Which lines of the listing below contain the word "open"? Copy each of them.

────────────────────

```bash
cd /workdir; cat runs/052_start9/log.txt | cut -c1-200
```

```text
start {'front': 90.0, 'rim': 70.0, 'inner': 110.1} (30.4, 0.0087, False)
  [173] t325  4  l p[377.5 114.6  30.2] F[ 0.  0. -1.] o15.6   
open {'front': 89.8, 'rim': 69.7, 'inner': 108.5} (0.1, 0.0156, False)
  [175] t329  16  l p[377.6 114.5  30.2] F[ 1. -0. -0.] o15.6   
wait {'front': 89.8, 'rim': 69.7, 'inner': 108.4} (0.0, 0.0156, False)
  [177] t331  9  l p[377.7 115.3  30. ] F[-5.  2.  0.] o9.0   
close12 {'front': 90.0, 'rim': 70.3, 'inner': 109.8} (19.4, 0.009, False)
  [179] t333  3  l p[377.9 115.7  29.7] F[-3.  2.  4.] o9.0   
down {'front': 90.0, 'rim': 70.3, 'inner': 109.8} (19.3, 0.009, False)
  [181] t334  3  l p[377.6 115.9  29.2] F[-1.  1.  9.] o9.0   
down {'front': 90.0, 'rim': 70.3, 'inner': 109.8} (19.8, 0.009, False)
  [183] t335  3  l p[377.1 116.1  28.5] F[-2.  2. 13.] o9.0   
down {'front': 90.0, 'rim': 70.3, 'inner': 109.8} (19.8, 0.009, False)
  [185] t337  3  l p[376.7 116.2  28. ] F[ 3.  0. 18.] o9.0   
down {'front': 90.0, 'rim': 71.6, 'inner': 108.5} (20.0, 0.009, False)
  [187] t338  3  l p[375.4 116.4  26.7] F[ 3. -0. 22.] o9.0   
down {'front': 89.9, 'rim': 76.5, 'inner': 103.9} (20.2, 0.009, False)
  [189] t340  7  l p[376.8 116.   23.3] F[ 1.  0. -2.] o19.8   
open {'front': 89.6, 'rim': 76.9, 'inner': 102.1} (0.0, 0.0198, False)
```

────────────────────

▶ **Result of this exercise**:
open {'front': 89.8, 'rim': 69.7, 'inner': 108.5} (0.1, 0.0156, False)
open {'front': 89.6, 'rim': 76.9, 'inner': 102.1} (0.0, 0.0198, False)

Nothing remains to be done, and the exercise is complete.